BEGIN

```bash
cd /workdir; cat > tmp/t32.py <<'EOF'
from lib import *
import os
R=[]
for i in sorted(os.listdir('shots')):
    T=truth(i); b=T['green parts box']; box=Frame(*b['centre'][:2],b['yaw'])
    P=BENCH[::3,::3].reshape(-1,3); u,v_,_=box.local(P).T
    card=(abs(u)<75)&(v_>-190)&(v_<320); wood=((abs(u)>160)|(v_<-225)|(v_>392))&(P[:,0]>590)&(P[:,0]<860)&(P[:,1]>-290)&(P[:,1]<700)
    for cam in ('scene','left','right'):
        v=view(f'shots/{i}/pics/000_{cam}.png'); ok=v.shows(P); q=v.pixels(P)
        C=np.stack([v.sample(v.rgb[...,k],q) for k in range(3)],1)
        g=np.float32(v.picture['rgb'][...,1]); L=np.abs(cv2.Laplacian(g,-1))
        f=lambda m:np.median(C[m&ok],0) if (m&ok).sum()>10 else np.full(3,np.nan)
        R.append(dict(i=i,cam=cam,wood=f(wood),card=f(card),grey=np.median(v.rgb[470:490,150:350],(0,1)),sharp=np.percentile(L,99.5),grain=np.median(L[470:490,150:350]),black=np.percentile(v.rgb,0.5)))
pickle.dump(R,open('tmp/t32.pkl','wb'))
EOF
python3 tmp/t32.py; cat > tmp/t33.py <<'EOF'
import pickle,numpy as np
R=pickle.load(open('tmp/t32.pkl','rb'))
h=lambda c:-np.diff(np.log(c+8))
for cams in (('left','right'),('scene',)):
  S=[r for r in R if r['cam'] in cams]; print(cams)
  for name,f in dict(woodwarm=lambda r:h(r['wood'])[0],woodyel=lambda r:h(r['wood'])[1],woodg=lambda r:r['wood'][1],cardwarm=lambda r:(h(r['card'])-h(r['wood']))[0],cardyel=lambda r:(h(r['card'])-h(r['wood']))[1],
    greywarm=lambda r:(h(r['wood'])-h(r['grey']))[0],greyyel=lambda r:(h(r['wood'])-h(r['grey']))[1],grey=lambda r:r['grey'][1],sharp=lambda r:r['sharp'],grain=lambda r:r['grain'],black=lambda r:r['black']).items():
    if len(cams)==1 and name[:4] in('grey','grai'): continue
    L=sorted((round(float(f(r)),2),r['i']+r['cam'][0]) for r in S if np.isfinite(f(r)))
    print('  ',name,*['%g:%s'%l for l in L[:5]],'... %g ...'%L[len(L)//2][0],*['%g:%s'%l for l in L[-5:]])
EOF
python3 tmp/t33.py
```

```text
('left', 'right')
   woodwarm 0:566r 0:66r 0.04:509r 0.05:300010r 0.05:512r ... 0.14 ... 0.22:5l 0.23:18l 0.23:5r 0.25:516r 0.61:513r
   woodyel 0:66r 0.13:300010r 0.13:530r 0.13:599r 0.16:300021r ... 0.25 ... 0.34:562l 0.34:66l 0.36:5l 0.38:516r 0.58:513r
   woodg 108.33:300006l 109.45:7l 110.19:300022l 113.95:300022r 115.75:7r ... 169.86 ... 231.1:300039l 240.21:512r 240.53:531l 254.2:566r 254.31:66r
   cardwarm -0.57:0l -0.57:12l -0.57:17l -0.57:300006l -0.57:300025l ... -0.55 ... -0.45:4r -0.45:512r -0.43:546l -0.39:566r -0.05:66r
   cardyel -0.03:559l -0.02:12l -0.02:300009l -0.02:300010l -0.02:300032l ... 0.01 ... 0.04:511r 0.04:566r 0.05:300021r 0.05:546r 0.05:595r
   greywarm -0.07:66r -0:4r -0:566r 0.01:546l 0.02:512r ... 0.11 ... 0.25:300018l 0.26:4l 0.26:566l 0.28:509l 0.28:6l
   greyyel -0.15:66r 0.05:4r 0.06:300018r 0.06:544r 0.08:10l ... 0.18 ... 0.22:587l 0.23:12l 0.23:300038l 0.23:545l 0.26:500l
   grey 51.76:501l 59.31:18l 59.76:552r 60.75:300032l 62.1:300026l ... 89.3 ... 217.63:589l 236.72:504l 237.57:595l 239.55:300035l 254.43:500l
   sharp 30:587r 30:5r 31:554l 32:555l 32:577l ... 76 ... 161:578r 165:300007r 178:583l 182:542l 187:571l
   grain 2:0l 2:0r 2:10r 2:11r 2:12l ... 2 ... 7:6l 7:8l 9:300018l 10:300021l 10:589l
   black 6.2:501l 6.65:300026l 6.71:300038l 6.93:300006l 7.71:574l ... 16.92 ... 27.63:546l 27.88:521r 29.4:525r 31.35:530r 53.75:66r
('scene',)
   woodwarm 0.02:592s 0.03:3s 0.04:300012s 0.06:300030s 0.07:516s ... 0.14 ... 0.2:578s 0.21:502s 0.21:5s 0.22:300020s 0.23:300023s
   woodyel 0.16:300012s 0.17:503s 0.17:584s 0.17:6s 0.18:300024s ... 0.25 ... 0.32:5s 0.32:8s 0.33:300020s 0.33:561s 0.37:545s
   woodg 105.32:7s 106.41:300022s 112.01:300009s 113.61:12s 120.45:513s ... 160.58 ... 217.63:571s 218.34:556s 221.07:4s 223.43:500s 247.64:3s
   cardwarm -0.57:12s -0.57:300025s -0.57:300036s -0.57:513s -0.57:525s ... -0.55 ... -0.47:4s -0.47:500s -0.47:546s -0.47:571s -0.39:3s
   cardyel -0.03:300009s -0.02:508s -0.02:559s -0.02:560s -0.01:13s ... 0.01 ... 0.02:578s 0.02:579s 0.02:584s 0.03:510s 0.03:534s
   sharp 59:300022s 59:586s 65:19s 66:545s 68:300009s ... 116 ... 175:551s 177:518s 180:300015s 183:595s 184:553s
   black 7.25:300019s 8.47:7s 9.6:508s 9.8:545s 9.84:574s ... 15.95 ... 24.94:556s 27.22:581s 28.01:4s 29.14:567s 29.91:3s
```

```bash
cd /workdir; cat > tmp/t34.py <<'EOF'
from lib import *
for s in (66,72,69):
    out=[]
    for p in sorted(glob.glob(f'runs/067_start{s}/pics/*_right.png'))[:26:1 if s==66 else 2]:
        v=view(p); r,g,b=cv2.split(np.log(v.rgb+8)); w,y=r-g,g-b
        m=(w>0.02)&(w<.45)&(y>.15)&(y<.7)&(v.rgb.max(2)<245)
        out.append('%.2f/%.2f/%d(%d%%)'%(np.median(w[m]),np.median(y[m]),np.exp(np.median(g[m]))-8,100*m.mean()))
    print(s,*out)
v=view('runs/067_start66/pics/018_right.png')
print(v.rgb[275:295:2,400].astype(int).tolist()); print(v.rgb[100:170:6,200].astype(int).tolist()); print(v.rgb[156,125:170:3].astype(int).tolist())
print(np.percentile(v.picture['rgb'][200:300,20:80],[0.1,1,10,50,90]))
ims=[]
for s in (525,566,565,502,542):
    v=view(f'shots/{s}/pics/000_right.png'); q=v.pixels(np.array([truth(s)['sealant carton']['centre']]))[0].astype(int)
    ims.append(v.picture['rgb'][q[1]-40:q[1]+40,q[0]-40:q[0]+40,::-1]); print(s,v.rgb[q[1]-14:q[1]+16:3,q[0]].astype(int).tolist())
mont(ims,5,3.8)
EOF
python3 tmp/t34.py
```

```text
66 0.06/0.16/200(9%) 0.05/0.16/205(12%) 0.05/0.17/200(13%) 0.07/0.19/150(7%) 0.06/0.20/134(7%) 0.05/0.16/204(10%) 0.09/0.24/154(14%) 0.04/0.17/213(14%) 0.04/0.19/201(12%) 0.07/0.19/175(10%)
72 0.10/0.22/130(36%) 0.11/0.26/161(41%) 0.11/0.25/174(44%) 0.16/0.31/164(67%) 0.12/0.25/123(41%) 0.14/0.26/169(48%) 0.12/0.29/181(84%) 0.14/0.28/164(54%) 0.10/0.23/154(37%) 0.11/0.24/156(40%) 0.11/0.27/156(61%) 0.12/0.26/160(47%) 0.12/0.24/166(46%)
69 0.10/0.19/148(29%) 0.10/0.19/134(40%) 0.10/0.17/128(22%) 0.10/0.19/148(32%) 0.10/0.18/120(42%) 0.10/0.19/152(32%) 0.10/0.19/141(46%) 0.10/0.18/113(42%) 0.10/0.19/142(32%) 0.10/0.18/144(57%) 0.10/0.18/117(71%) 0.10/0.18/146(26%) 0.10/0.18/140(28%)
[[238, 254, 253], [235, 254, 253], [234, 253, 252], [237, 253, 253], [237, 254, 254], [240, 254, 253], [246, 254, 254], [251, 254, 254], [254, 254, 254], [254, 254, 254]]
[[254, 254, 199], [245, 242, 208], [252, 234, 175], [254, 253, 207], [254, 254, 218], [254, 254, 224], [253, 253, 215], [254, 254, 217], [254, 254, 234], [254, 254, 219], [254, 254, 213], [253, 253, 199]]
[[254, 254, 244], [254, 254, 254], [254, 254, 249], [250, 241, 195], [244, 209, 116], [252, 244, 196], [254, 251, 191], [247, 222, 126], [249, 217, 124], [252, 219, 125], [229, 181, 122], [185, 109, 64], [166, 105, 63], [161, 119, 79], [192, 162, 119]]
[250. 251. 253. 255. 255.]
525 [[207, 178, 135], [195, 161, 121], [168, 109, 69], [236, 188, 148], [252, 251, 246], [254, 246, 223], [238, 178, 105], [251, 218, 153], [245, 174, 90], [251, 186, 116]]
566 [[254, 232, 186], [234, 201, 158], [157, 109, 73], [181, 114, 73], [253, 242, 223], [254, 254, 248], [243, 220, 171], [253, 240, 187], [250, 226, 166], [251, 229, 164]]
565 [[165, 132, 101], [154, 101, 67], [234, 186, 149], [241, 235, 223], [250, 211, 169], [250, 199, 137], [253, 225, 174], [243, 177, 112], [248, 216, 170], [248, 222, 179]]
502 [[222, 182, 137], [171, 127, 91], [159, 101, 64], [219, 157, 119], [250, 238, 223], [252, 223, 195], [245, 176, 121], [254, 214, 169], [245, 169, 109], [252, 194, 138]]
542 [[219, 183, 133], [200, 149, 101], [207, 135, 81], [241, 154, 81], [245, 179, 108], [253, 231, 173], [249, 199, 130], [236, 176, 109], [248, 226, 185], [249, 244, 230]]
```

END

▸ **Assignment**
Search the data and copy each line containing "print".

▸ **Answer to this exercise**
  S=[r for r in R if r['cam'] in cams]; print(cams)
    print('  ',name,*['%g:%s'%l for l in L[:5]],'... %g ...'%L[len(L)//2][0],*['%g:%s'%l for l in L[-5:]])
    print(s,*out)
print(v.rgb[275:295:2,400].astype(int).tolist()); print(v.rgb[100:170:6,200].astype(int).tolist()); print(v.rgb[156,125:170:3].astype(int).tolist())
print(np.percentile(v.picture['rgb'][200:300,20:80],[0.1,1,10,50,90]))
    ims.append(v.picture['rgb'][q[1]-40:q[1]+40,q[0]-40:q[0]+40,::-1]); print(s,v.rgb[q[1]-14:q[1]+16:3,q[0]].astype(int).tolist())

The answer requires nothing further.